Densitometry findings showed that 46/81 (56.8%) patients with normal BMI had an excess of total adipose tissue. The mean percentage of total adipose tissue was 35.4 (6.9)%, lower than in the study by Hestiantoro A. et al., where it reached 39.38%. However, it should be noted that this study included patients with a higher BMI [(29.1 (5.1) kg/m2 vs. 23.8 (4.8) kg/m2)] [32]. Our results are consistent with other studies, reporting that the amount of adipose tissue in patients with PCOS is more significant than among healthy women with the same anthropometric parameters [33, 34]. However, in a study by Carmina et al., no increase in total adipose tissue was found in PCOS patients with normal body weight. In contrast, they had excess trunk adipose tissue associated with IR in 30% of cases [27]. Similarly, in the present study, in patients with latent obesity, IR was detected in 15/46 (32.6%) cases, IGT in 8/46 (17.4%) hyperinsulinemia and dyslipidemia in 14/46 (30, 4%), which indicates an adverse effect of excess adipose tissue on the metabolic profile. It should be noted that these indicators did not significantly differ from those in patients with overweight. In contrast, in the absence of latent obesity, IGT was detected only in 1 out of 35 (2.9%) of them, and IR and dyslipidemia occurred 3–4 times less often. This confirms the importance of ATV in comparison with BMI for the diagnosis of metabolic disorders. At the same time, the clinical guidelines for PCOS indicate the need for an oral glucose tolerance test and assessment of the lipid profile only in patients with a BMI ≥25 kg/m2 [35]. The presence of metabolic disorders in every third patient with latent obesity gives grounds for discussion and possible revision of this position to identify these conditions timely.

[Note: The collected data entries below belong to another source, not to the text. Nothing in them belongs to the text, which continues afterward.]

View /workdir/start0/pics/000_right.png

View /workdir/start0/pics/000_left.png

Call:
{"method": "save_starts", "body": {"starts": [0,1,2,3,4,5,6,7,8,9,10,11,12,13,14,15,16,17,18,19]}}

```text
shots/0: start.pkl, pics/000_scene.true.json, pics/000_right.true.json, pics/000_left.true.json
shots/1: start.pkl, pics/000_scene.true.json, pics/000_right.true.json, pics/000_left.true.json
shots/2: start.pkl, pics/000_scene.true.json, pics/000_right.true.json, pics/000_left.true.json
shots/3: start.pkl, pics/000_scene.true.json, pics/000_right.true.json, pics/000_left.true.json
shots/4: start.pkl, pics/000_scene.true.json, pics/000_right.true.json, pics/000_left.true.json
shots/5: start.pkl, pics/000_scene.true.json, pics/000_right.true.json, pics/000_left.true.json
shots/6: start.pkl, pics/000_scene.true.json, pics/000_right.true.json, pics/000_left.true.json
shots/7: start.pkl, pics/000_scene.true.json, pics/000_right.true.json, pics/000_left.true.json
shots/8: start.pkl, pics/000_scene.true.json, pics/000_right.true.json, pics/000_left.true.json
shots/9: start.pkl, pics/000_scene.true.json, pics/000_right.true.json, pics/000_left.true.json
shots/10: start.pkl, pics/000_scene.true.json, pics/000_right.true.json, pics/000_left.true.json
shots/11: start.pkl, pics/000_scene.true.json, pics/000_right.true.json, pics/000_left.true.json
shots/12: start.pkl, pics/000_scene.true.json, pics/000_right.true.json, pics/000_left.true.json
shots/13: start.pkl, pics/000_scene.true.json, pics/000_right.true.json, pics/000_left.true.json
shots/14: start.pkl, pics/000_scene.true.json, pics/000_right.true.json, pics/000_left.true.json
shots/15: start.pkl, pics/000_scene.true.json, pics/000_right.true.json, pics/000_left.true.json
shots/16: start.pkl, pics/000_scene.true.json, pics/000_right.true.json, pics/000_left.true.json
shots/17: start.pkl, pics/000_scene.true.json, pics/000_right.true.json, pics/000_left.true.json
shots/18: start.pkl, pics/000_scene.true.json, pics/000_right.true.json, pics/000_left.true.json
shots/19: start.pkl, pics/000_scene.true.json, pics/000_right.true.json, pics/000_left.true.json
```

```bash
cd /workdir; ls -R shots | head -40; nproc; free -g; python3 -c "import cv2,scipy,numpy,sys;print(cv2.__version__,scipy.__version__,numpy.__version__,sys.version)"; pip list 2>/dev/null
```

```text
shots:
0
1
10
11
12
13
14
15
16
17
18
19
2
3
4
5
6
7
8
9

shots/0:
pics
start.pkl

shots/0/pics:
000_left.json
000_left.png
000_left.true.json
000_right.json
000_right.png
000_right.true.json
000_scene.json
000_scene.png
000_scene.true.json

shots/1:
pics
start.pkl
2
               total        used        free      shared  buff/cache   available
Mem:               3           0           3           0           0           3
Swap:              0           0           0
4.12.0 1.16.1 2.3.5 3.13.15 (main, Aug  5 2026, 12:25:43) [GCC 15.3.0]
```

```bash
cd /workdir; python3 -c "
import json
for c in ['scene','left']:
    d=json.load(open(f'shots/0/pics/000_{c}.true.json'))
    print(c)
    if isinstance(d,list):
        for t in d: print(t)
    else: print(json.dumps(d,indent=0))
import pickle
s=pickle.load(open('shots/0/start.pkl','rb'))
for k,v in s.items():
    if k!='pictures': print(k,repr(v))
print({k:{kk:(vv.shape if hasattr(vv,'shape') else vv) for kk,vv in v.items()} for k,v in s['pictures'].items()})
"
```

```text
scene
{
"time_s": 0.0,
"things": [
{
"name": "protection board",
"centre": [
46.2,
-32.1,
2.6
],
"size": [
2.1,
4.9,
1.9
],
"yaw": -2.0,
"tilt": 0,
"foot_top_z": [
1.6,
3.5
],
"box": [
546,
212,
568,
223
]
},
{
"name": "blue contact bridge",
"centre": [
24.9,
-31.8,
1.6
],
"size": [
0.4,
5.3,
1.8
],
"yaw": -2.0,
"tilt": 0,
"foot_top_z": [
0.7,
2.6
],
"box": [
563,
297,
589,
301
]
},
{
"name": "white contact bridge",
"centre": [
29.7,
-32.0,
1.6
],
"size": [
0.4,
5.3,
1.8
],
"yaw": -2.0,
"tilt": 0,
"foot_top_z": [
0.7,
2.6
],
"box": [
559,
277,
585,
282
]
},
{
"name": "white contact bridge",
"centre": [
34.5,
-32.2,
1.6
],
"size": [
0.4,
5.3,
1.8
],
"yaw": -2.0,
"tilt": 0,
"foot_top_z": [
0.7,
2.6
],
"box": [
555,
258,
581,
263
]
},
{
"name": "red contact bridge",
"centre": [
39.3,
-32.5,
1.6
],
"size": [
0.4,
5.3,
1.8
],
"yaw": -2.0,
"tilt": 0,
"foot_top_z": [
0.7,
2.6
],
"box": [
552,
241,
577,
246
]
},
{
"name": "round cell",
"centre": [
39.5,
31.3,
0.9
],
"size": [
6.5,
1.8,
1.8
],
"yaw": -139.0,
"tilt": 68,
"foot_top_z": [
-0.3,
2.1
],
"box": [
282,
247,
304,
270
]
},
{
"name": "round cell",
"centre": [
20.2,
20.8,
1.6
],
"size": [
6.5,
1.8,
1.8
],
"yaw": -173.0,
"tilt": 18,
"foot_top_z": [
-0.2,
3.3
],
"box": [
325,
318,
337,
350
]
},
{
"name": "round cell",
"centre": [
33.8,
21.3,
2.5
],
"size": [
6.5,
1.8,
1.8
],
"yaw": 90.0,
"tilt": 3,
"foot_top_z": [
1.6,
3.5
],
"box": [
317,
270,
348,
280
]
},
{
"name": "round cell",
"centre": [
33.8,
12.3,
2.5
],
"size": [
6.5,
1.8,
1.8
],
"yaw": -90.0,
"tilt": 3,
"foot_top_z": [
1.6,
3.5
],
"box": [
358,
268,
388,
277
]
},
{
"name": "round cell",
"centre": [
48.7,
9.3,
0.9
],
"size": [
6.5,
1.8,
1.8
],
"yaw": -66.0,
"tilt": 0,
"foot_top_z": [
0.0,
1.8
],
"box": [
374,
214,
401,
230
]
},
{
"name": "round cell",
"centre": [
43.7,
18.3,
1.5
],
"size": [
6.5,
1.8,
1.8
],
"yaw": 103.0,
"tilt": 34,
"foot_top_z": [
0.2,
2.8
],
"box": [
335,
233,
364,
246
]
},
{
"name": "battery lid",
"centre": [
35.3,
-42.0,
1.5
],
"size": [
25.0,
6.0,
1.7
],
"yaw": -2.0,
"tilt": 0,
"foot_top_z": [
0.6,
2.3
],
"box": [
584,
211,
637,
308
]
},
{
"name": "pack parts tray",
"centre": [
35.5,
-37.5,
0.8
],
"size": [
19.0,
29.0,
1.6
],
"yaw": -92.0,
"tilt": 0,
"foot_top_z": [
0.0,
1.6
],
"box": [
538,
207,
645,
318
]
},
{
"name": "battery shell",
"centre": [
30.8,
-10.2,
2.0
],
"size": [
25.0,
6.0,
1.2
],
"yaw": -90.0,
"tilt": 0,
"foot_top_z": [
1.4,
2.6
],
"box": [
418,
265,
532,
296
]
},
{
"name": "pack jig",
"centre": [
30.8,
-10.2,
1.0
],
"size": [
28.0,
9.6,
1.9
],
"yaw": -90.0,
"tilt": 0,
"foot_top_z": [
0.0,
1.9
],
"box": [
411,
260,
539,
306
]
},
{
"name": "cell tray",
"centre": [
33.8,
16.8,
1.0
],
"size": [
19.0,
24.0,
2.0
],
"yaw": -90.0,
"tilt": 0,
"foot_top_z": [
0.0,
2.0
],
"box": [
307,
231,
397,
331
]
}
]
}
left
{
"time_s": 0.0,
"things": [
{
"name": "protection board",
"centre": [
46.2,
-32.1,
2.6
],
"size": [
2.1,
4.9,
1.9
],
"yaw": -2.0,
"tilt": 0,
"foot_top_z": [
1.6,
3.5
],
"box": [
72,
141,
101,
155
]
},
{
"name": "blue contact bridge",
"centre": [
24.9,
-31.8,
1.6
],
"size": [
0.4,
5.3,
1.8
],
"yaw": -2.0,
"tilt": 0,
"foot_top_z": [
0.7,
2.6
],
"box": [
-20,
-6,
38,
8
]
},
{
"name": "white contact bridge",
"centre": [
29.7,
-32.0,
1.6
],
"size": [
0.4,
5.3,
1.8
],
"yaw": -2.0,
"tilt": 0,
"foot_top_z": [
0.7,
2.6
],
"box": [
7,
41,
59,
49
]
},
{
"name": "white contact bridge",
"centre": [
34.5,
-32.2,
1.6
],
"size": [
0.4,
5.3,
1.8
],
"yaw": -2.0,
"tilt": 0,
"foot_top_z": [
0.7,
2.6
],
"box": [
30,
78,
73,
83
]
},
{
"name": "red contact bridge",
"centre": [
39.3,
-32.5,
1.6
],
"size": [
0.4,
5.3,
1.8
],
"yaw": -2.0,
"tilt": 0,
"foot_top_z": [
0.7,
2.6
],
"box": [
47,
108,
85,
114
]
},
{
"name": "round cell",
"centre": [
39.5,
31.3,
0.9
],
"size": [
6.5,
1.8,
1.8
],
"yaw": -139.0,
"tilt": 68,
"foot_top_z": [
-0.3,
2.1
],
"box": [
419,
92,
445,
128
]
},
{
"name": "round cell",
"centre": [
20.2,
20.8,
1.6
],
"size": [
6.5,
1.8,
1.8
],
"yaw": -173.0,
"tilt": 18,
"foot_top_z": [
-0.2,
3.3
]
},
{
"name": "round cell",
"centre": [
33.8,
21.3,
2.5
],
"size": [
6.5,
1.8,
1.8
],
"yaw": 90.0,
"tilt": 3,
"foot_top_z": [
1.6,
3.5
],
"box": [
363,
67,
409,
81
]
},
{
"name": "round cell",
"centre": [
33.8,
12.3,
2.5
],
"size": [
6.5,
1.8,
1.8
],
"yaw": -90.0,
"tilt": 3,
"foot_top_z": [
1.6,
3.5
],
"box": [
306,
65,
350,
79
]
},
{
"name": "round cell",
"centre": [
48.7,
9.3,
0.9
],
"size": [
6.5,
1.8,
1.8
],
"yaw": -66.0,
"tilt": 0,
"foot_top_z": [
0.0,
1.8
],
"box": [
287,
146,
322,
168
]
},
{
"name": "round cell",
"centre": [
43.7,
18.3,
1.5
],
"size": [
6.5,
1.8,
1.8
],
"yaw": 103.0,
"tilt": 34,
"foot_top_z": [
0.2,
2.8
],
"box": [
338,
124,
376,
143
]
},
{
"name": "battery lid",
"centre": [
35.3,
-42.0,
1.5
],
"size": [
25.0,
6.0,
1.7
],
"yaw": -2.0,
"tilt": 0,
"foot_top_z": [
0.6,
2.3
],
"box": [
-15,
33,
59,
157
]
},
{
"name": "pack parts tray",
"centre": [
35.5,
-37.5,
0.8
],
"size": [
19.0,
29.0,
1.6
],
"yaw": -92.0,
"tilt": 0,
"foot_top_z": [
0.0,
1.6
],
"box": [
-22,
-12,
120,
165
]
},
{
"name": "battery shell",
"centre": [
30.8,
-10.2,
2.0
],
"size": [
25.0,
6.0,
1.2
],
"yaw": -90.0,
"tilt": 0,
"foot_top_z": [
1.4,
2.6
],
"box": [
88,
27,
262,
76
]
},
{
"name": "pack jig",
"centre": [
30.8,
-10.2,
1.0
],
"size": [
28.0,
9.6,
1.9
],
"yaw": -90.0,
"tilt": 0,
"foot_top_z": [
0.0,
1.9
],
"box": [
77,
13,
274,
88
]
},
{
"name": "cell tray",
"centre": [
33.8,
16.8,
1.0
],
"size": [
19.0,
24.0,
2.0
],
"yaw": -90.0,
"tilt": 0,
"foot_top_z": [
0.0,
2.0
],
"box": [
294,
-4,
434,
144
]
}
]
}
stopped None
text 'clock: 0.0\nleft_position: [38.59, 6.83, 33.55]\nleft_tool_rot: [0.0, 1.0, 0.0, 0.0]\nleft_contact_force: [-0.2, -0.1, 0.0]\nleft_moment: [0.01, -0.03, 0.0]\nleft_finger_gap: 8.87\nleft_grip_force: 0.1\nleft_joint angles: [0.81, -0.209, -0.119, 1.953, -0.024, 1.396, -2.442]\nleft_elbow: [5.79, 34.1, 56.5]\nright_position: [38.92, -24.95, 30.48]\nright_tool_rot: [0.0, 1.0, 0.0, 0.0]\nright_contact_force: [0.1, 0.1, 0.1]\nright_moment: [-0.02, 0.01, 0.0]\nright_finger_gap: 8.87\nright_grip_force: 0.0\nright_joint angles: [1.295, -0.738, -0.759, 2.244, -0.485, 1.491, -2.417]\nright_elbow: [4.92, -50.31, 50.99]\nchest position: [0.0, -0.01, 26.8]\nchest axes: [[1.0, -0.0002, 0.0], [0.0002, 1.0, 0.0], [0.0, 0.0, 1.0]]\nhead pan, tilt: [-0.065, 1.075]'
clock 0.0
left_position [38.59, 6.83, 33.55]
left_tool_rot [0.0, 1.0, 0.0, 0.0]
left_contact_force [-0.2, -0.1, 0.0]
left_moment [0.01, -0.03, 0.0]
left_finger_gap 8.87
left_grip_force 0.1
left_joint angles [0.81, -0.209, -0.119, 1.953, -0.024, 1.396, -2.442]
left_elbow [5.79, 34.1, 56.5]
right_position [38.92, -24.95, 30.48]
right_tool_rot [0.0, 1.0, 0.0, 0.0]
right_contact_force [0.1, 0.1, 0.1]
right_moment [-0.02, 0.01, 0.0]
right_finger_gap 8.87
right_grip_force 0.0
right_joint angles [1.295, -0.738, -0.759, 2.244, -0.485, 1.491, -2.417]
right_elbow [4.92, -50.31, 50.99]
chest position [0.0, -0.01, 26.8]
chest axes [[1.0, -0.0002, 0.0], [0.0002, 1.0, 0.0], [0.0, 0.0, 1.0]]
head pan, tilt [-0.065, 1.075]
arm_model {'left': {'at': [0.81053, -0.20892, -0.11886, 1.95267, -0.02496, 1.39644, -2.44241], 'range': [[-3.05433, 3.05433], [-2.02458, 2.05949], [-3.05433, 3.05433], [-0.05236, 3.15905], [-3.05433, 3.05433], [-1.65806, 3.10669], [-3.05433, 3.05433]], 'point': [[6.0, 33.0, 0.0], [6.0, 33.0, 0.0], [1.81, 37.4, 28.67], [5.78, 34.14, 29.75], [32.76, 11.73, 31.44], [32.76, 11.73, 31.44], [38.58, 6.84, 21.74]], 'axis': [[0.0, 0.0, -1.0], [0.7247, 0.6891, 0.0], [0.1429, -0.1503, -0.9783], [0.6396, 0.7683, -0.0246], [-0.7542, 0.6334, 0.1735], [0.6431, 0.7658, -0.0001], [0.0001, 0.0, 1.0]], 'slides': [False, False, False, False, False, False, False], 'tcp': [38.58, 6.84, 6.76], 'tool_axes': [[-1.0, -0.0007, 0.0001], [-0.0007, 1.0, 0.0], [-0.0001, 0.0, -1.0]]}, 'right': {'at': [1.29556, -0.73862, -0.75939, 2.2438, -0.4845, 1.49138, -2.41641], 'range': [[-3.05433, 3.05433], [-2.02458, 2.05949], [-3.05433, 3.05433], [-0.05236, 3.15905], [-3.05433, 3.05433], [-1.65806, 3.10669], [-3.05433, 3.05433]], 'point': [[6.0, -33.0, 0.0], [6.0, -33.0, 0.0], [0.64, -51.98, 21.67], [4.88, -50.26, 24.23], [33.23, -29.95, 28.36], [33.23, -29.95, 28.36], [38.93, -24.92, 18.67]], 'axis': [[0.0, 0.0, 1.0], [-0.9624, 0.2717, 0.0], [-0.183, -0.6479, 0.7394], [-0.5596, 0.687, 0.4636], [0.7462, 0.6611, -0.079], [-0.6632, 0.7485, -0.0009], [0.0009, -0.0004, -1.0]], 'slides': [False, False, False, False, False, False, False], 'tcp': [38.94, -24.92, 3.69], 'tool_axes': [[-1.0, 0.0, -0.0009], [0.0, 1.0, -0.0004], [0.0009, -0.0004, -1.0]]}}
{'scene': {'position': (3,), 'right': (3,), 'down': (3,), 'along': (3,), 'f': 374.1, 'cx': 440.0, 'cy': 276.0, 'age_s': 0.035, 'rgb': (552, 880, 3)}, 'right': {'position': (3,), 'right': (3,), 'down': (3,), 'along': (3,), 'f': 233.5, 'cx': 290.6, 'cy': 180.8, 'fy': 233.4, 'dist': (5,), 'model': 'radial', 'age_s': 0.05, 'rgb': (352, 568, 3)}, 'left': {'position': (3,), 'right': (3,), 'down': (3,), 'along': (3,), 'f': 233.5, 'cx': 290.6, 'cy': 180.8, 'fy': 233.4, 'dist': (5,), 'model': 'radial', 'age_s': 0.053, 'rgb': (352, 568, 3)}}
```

Considering the limited availability of densitometry in everyday clinical practice, we determined the BMI threshold to identify excess adipose tissue and metabolic disorders. All patients with a BMI> 23 kg/m2 had an excess of ATV. Hyperinsulinemia and dyslipidemia occurred three times, IR 4 times, and IGT 11 times more often than those with BMI ≤23 kg/m2. Therefore, a BMI of 23 kg/m2 can be considered a threshold for identifying excess adipose tissue and the risk of developing metabolic disorders in patients with PCOS.

Conclusion

Every second PCOS patient with a BMI<25 kg/m2 has an unfavorable metabolic phenotype characterized by an excess of adipose tissue, located mainly in the visceral region, which in every 3 cases is associated with IR, hyperinsulinemia, dyslipidemia, and in about every fifth with IGT. These observations warrant the inclusion of densitometry for assessing body composition and diagnosis of visceral obesity in the algorithm for examining patients with PCOS. Without such an opportunity, BMI≥23 kg/m2 can be considered a clinical marker of excess adipose tissue and a high risk of developing metabolic disorders. With their early diagnosis, effective interventions can be selected, including lifestyle modification and pharmacotherapy to reduce the risk of type 2 diabetes and cardiovascular diseases in the long term.